Di Angelica Balabanoff, personaggio chiave del socialismo
italiano e delle conferenze internazionali di Zimmerwald e Kienthal (1916) si
parlerà ancora in altro articolo. Qui basti ricordare che per alcuni anni fu
anche di grande sostegno all’immigrazione italiana in Svizzera operando da
quella centrale zurighese che fu il Ristorante «Cooperativo». Era però
anche una rivoluzionaria che non esitava a criticare le condizioni di lavoro e
di vita soprattutto dei lavoratori immigrati. Ritenuta una «pericolosa
bolscevica» e una minaccia alla pace sociale, nel 1918 fu espulsa dalla
Svizzera applicando l’articolo 70 della Costituzione federale allora vigente, che
prevedeva l’espulsione dal territorio svizzero di quelle persone «che mettono a
pericolo la sicurezza interna od esterna della Confederazione».
Bisogna anche aggiungere che la Balabanoff, marxista e
anticlericale, criticava aspramente non solo le istituzioni svizzere, ma anche
alcune organizzazioni che operavano in ambito sociale e religioso in favore
degli immigrati, specialmente le Missioni cattoliche avviate da Monsignor Geremia
Bonomelli (1831-1914), contrapponendo di fatto il Socialismo («la nostra
grande utopia») marxista
al Cattolicesimo e inimicandosi una parte consistente degli immigrati italiani.

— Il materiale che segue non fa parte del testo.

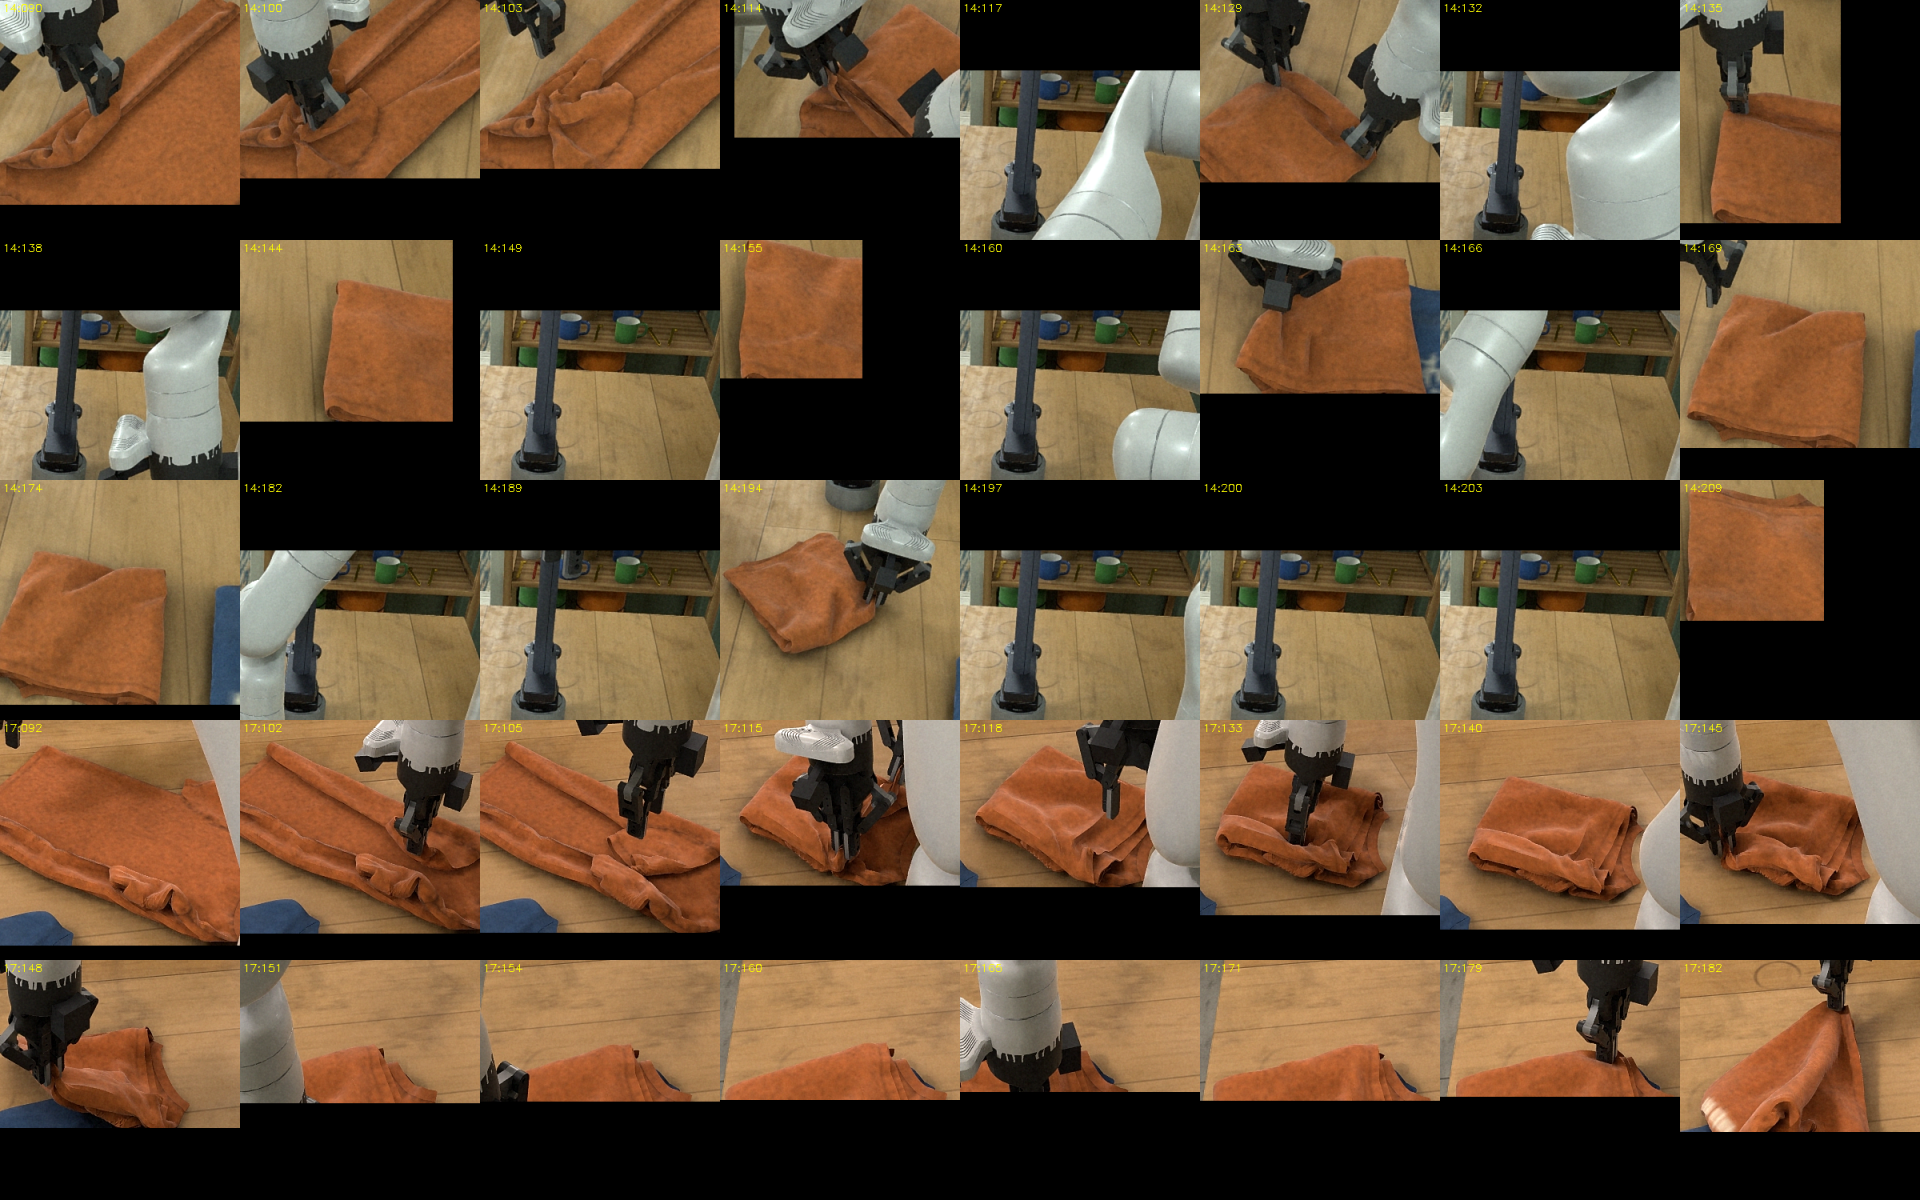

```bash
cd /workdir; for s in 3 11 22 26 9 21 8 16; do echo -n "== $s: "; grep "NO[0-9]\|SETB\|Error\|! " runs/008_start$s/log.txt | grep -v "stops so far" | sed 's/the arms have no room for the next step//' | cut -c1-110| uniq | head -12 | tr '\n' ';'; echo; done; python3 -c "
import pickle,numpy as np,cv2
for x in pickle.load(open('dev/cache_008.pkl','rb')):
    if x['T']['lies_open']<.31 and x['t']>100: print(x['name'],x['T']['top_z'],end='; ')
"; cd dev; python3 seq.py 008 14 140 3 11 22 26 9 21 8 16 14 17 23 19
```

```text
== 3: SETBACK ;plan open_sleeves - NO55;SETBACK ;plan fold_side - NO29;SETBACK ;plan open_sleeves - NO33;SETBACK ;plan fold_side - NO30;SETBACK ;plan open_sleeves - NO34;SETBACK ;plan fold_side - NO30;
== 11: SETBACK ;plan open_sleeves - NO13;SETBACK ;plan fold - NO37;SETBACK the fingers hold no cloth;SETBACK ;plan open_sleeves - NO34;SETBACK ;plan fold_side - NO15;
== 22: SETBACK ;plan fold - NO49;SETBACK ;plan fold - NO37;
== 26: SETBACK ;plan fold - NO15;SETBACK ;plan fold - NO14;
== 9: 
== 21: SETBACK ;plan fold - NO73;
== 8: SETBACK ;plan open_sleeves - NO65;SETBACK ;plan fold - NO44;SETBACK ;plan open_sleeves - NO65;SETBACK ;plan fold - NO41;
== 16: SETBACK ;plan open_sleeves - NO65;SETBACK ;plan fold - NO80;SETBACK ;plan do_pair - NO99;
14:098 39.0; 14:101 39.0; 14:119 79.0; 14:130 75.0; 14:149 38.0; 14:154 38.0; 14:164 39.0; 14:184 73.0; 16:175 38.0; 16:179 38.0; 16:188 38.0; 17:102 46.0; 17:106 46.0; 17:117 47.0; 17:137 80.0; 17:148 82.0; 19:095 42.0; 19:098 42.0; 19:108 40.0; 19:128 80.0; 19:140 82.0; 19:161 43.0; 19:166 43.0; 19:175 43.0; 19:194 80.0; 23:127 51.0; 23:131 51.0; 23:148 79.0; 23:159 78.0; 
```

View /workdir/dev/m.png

Per comprendere meglio l’ambiente degli immigrati italiani
fino alla prima guerra mondiale è opportuno ricordare che negli ultimi decenni
dell’Ottocento e nel primo decennio del Novecento gli immigrati italiani in
Svizzera erano in forte crescita (nel decennio 1900-1910 gli italiani passarono
da 116.693 e 202.809) e si concentravano soprattutto nelle grandi
agglomerazioni. La maggiore concentrazione, escluso il Ticino, era quella del
Cantone di Zurigo con rispettivamente 12.205 e 22.240 italiani.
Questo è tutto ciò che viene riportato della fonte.